Modelli a confronto
Meglio premier o cancelliere?
Mentre Francia e Germania affrontano le crisi dei loro sistemi politici, in Italia continua lo scontro tra destra e sinistra su quale sia la forma di governo migliore
Crisi all’italiana. Così sono state definite in Francia e in Germania le attuali fibrillazioni politiche. L’instabilità ora investe i due perni dell’Unione europea, dopo aver afflitto troppo spesso il nostro Paese. L’italianizzazione è stata evocata soprattutto a Berlino dopo lo strappo fra Spd e liberali che ha condotto alla rimozione del ministro delle Finanze e leader dell’Fdp Christian Lindner da parte del Cancelliere social- democratico Olaf Scholz. Ma a non essere più immune dai rischi di ingovernabilità è anche la Quinta Repubblica francese riavvicinandosi all’improvviso, per certi aspetti, all’esperienza della Quarta, che prima della lunga stagione di Charles De Gaulle, ebbe tanti punti in comune con la Prima Repubblica italiana. E ora Emmanuel Macron è costretto a trovare in Parlamento, fra i partiti, la soluzione per il governo, con un indebolimento della presidenza della Repubblica e della sua investitura popolare. I modelli costituzionali francese e tedesco sono stati a lungo al centro del confronto politico sulle riforme in Italia. Al Cancellierato della Repubblica federale tedesca, che ha retto anche dopo il crollo del Muro e l’allargamento ad Est, fa riferimento soprattutto negli ultimi tempi il centro- sinistra, particolarmente il Pd, anche in risposta al premierato del governo Meloni. «Il modello tedesco - conferma Alessandro Alfieri, responsabile Riforme del Partito Democratico - garantisce pur sempre la stabilità con l’istituto della sfiducia costruttiva ed è adattabile al nostro Paese salvaguardando la figura del presidente della Repubblica».

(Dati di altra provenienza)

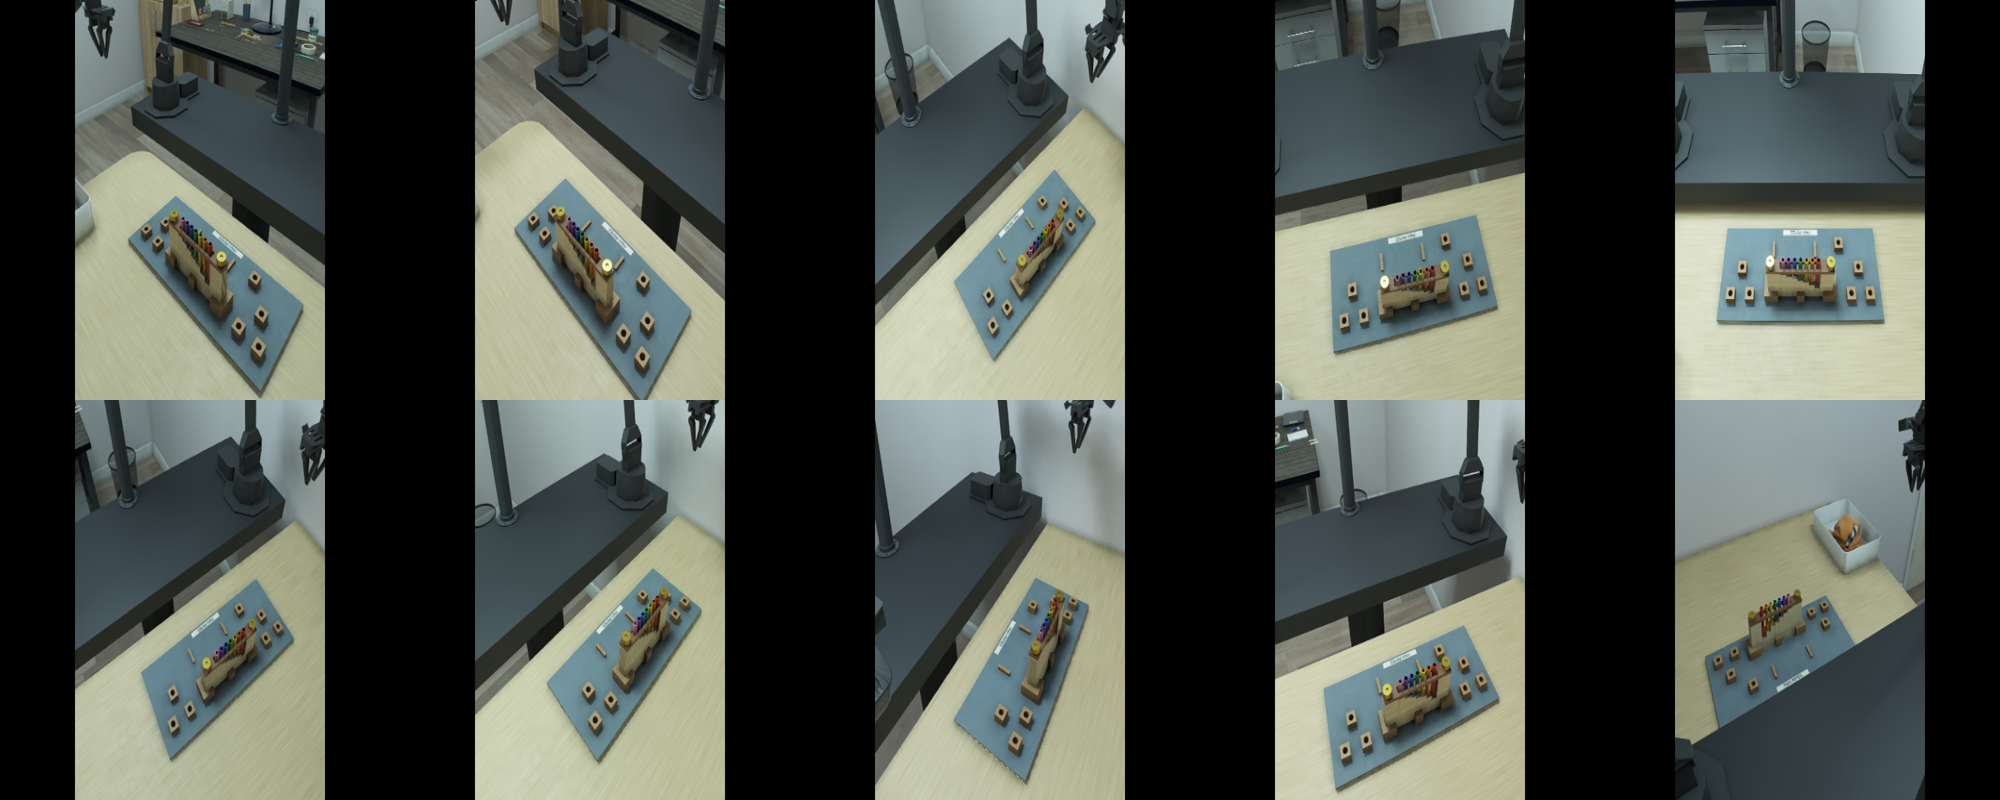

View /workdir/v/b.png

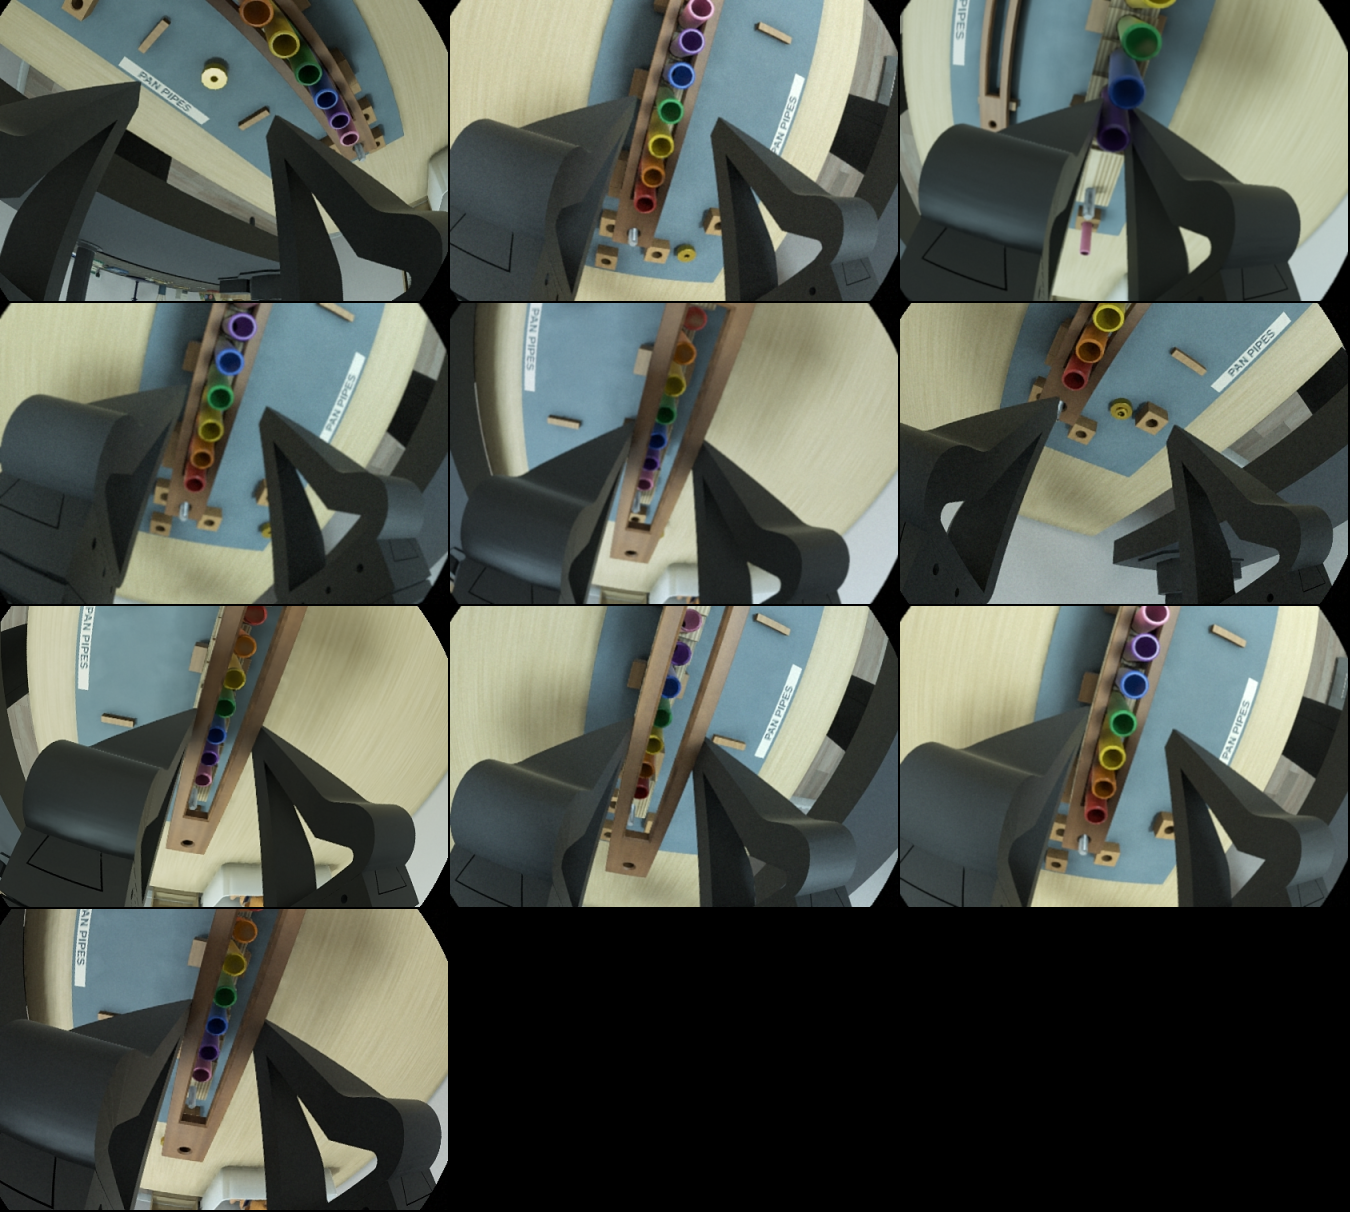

A differenza di quanto ritiene il centrodestra che, ricorda Lucio Malan, presidente dei senatori di Fratelli d’Italia, «non l’ha mai preso in considerazione». Quanto al semipresidenzialismo, si tratta di un sistema costituzionale che solo in un momento fu ipotizzato a sinistra, quando Massimo D’Alema nella seconda metà degli anni Novanta guidò la commissione parlamentare bicamerale per le riforme e Cesare Salvi presentò una proposta in tal senso. Poi non se ne è più parlato nel centrosinistra, fino a quando in modo un po’ estemporaneo rispolverò la proposta Dario Franceschini negli ultimi mesi del governo Prodi. Infine, il silenzio più assoluto e oggi la definitiva convinzione, a sinistra, che il semipresidenzialismo, avvicinato in questo al presi- denzialismo americano, vada evitato «poiché - sostiene il senatore Alfieri - tutte le realtà costituzionali che non hanno una figura di arbitro e di garante delle istituzioni entrano in crisi davanti ad una polarizzazione crescente». L’esponente del Pd ricorre a un doppio esempio: «Il presidente Sergio Mattarella, figura terza come previsto dalla nostra Repubblica parlamentare, gode di grande consenso popolare mentre in Francia, come mostrano gli scioperi, i cittadini se la prendono con Macron, catalizzatore di tutti i problemi, perché non è una figura costituzionale in cui si riconoscono». Il semipresidenzialismo ha costituito, invece, la proposta del centrodestra, in particolare di Forza Italia e di Fratelli d’Italia, fino al momento in cui la maggioranza uscita dalle elezioni politiche del 2022 ha scelto di virare sul premierato che ha in comune con il sistema francese solo l’istituto dell’elezione diretta, ma riferito al premier, non al capo dello Stato. La riforma “all’italiana” - contestata dalle opposizioni - procede lentamente in Parlamento, con la sola “speranza” della ministra Maria Elisabetta Casellati che il secondo voto del Parlamento, previsto dal procedimento di revisione, possa arrivare nella primavera 2025. Si indebolisce la “madre di tutte le riforme” rispetto solo a qualche mese fa, quando dalla stessa premier fu posto l’accento sul referendum confermativo che, a conclusione dell’iter parlamentare, avrebbe dovuto costituire uno spartiacque nel Paese e anche una sorta di referendum sul Governo.
Ma la riforma proposta dal centrodestra non cambia. «Un progetto tutto nostro, tutto italiano - lo difende Malan - paragonabile alle soluzioni che hanno adottato altri Paesi, perché il principio è lo stesso: una cornice costituzionale che, favorendo coalizioni coese, garantisca la stabilità di governo». Se poi Francia e Germania hanno problemi, il motivo è prevalentemente politico. Il senatore Fdi la vede così: «A differenza di quanto è avvenuto in Italia prima con Berlusconi e poi con Meloni, in Francia e in Germania il sistema politico non è riuscito a contenere le spinte estremistiche neppure a destra e particolarmente in Germania vediamo un’estrema destra che raccoglie consensi elettorali ma che non è spendibile per governare». Alla fine, sono le dinamiche politiche quelle che fanno la differenza. Sempre riguardo alla Germania, «il problema di questi mesi - spiega Alfieri - a differenza di quanto avvenuto in Francia non è istituzionale» essendo piuttosto emersa «la difficoltà della Spd di costituire il perno della coalizione di Governo davanti ai cambiamenti che stanno avvenendo, a partire dalla transizione ecologico-digitale che, se non viene spiegata e raccontata, lascia spazio alle paure». Il primato della politica, in conclusione, condiziona anche le istituzioni. E, quanto ai modelli costituzionali, quello tedesco nonostante tutto si consolida come la soluzione del Pd, mentre il semipresidenzialismo non è proposto più neppure dal centrodestra.